Zweite Auflage der berühmten »Ambonischen Raritätenkammer«, die erstmals 1705 erschienen war. – Der Kaufmann und Naturforscher Georg Eberhard Rumpf (1627–1702) hielt sich seit 1653 im Dienst der Ostindischen Kompanie auf der Molukkeninsel Ambon auf, wo er als erster deren Fauna und Flora erforschte. Das Werk gilt noch heute als grundlegend, die ebenso prächtigen wie detailreichen Kupfer lassen die Vielfalt an Muscheln, Schnecken, Schalentieren und Fossilien mehr als nur erahnen. Die Vorlagen für die Stiche zeichnete Sibylla Merian nach Rumpfs Aufzeichnungen und Präparaten in holländischen Sammlungen. Auch die großen allegorischen Kopf- und Schlussvignetten sind voller Details zu Tier- und Pflanzenwelt der Insel. Das ganzseitige Porträt Rumpfs verbildlicht einen Schicksalsschlag, der den Forschungsreisenden während seines Aufenthalts auf Ambon traf: Er erblindete an Grauem Star. Nur wenige Jahre später wurde seine Familie Opfer eines Tsunamis. – Schönes sauberes Exemplar in zeitgenössischem Einband. – Drucktitel rückseitig mit Exlibris Ignatius zur Mühlen, Innendeckel mit seinem handschriftlichen Besitzvermerk.
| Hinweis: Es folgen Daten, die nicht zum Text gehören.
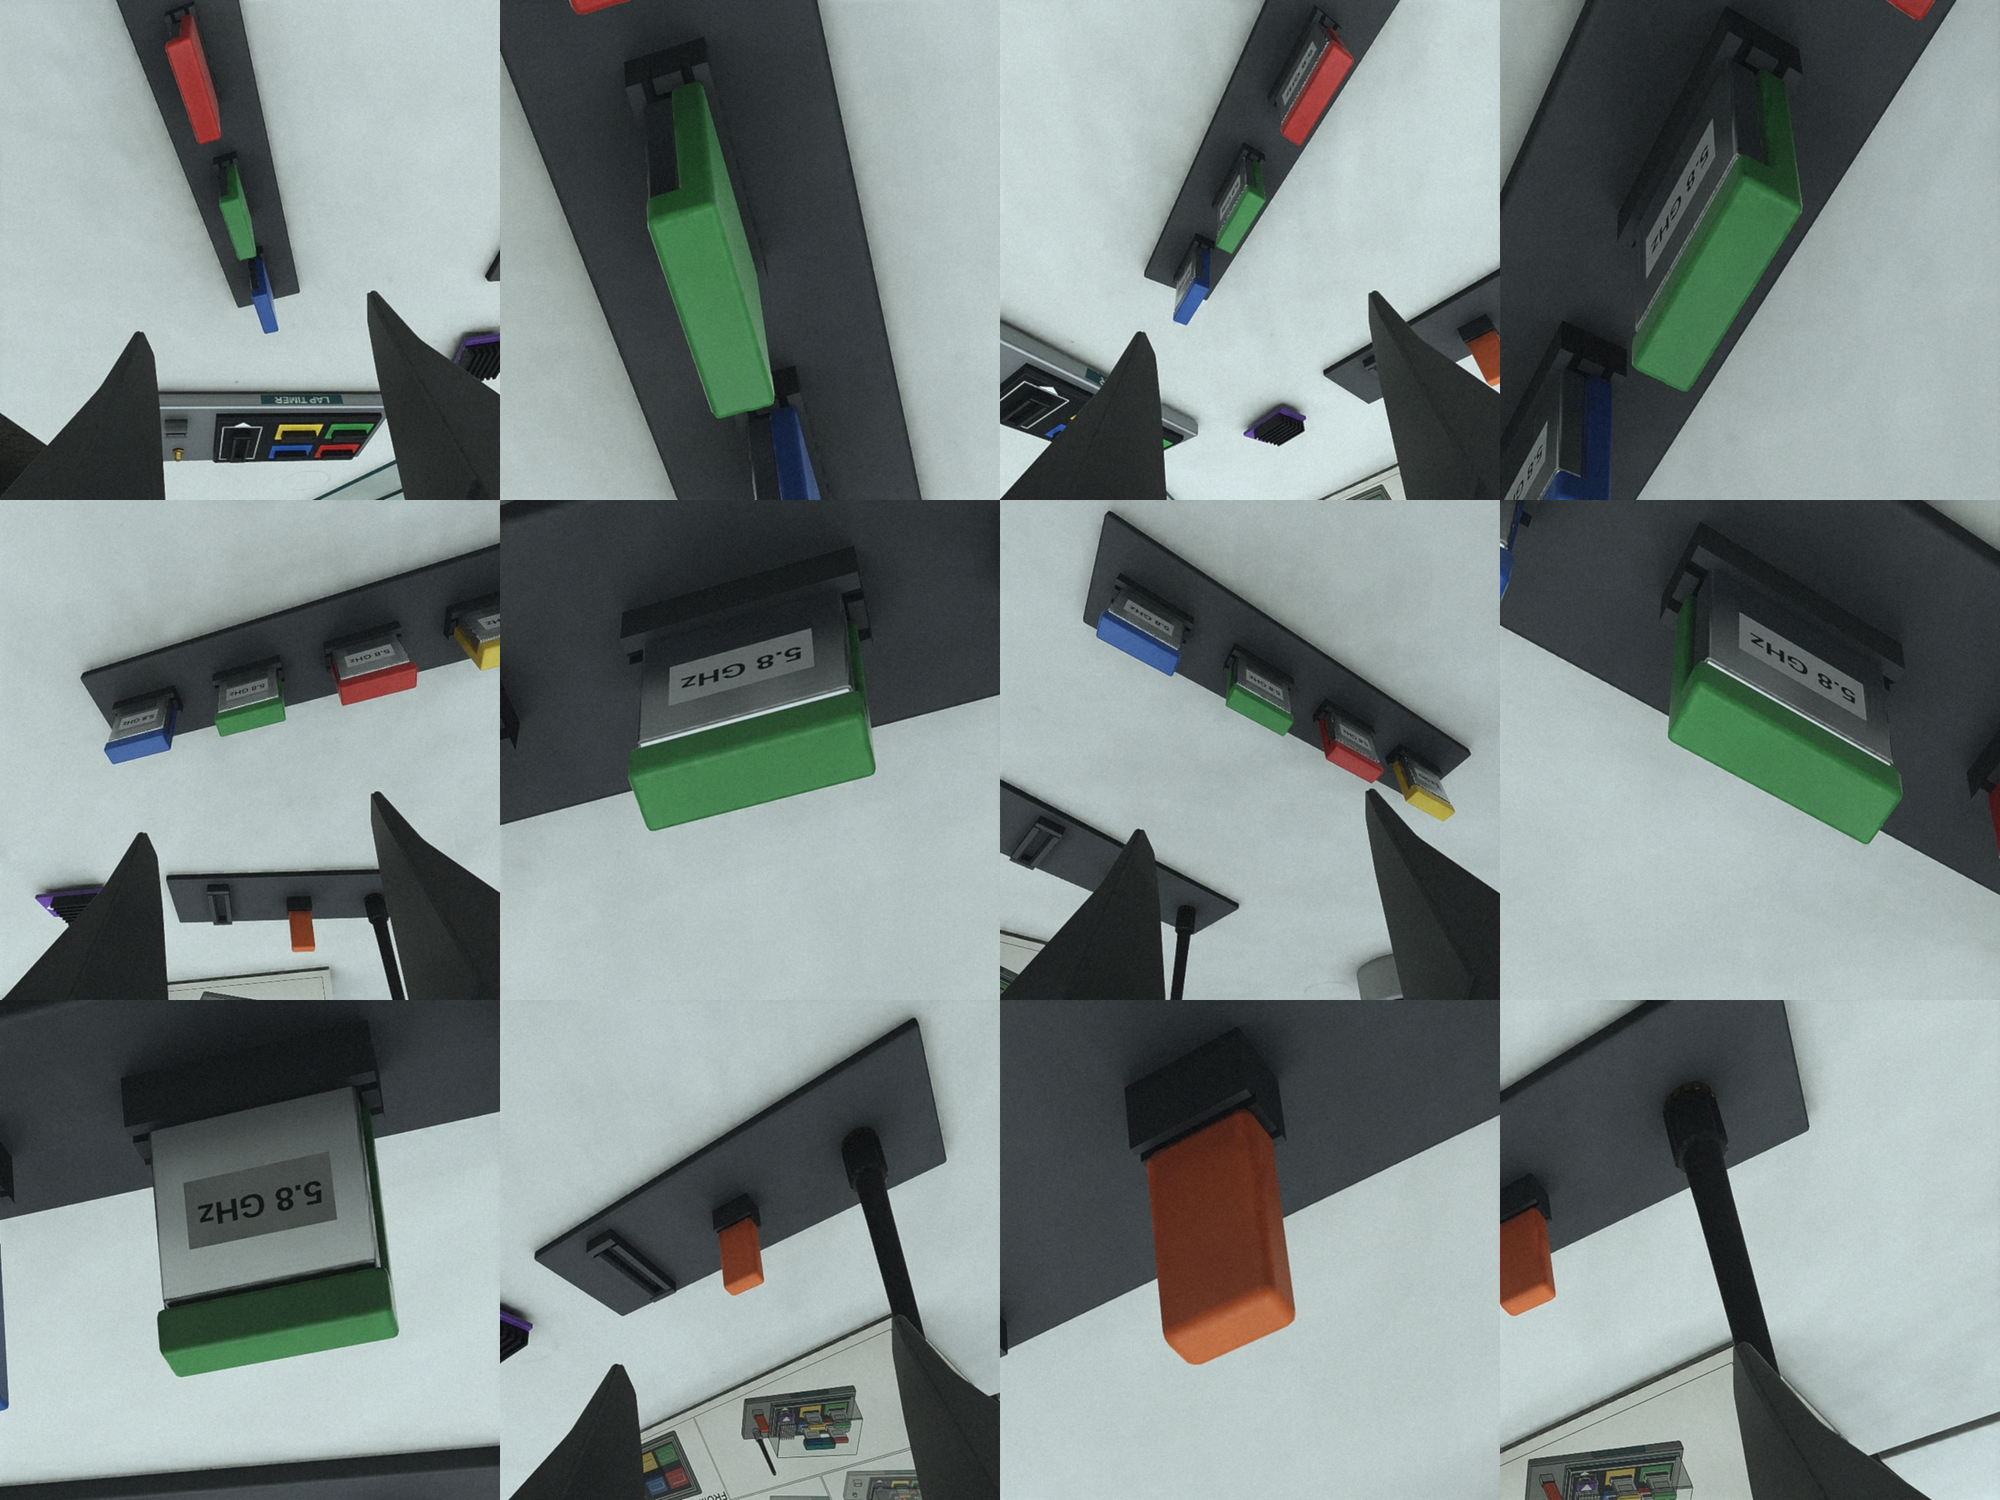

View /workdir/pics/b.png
41 : 26 cm. [24], 340, [44] Seiten, 62 Kupferstiche. – Vortitel verso im Falz hinterlegt. Drucktitel etwas gewellt (durch Exlibrismontage), 1 Doppelblatt lose.

250  Carl Bock. Unter den Kannibalen auf Borneo.

Schätzpreis/Estimate: € 200

Zuschlag/Hammerprice: € 200

Eine Reise auf dieser Insel und auf Sumatra. Zweite Auflage. Jena, Hermann Costenoble [1882]. Mit 30 chromolithographierten Tafeln und einer gefalteten Karte. Illustrierter Originalkalikoband mit Deckel- und Rückenvergoldung.

Mit einleitendem Vorwort von Alfred Kirchhoff. – Illustriert mit 30 Tafeln in Farbendruck, sieben Holzschnitt-Illustrationen und einer auffaltbaren Karte von Borneo. – »Der Verfasser dieses Buches, Karl Bock, besuchte zwar Sumatra und Borneo zunächst zum Zwecke naturhistorischer Sammlung, schenkte indessen auf seinen Wanderzügen und Flußfahrten auch der sonstigen Landesnatur, namentlich aber der Bevölkerung Aufmerksamkeit genug, um uns in Wort und Bild eine lebensvolle Gesamtschilderung der von ihm durchzogenen Landesteile entrollen zu können.« (Vorwort).

26 : 19 cm. 407, [1] Seite, 30 Tafeln, 1 Karte. – Kanten leicht berieben. – Eine Lage gelockert.